Ada cerita menarik dari David. Dia termasuk salah seorang pencinta naik gunung. Dia sudah mendaki Gunung Merapi dan Gunung Ungaran. Kata dia, pendakian di Indonesia sangat unik. Ketika dia naik gunung di negara asalnya, semua orang mendaki pada pagi atau siang hari. Namun, saat dia di Indonesia, hampir sebagian besar mendaki pada malam hari.
Menurut dia, itu merupakan hal yang menarik sekaligus membahayakan. Bahkan, ketika dia cerita kepada orang tuanya bahwa dia mendaki pada malam hari, kedua orang tuanya sedikit tidak percaya dan terkaget-kaget.
Hidup sebagai relawan di negeri orang telah mengajarkannya tentang banyak hal. Dari situlah dia belajar bahwa hidup itu bukan sekedar hidup.

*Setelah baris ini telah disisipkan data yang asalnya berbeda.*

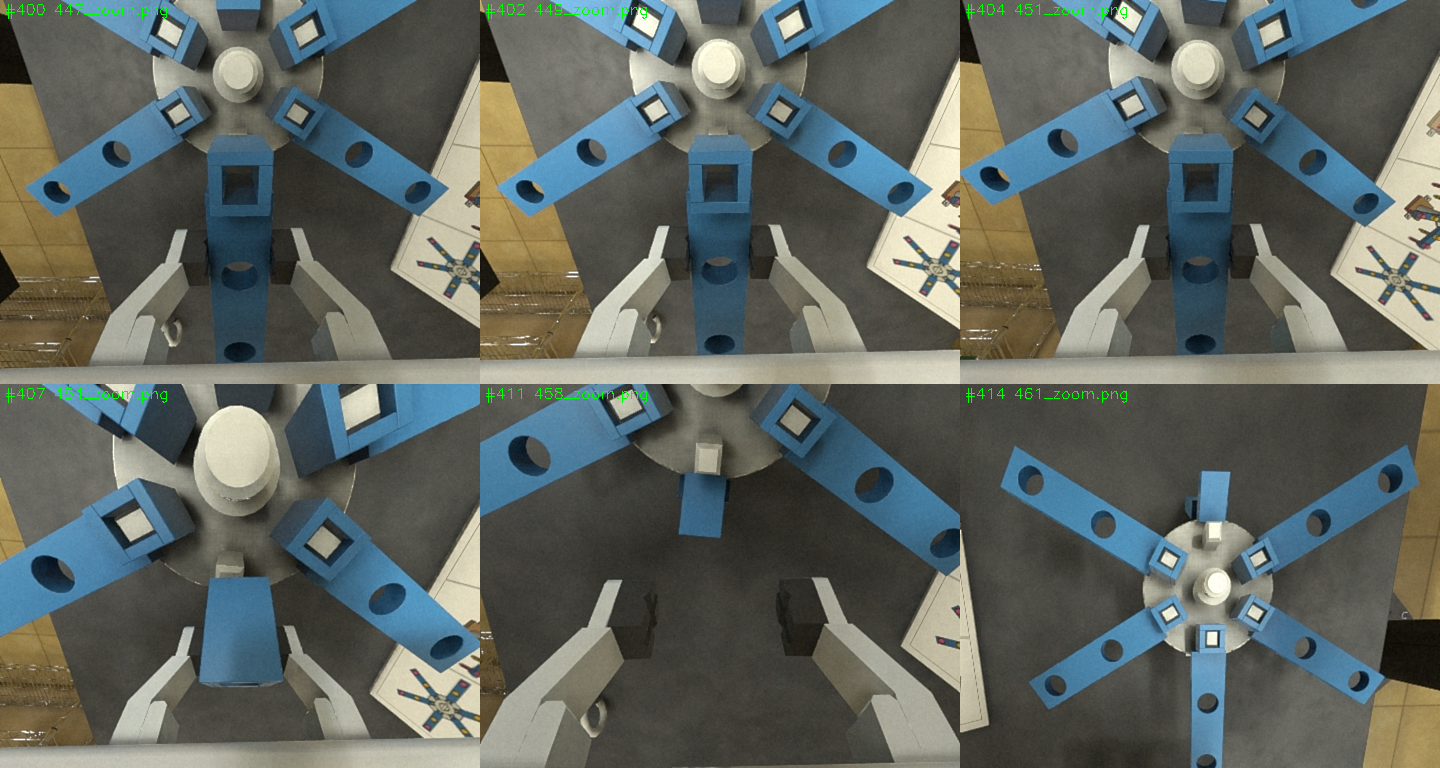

Lebih dari itu, hidup adalah tentang memberi manfaat kepada orang lain dan sekitarnya.
Sedangkan traveling adalah sebuah guru hidup yang tidak akan lekang dimakan waktu. Kemanapun kamu pergi dan dimanapun itu, ada banyak pelajaran yang bisa kamu petik dari nya. Maka, jangan pernah berhenti untuk traveling. Karena manusia tidak boleh berhenti untuk belajar agar menjadi manusia yang lebih baik lagi.
Baca juga:
***
Artikel ini dibuat setelah saya berbincang langsung dengan David beberapa hari sebelum dia kembali ke Amerika. Kami belum lama kenal, tapi sosoknya telah menginspirasi saya. Bahwa sebagai manusia, jangan hanya ‘sekadar hidup’. Bermanfaatlah untuk orang lain dan jangan pernah berhenti traveling, karena traveling adalah guru kehidupan.
Thank you Mas David. It’s really nice to know you even just a moment.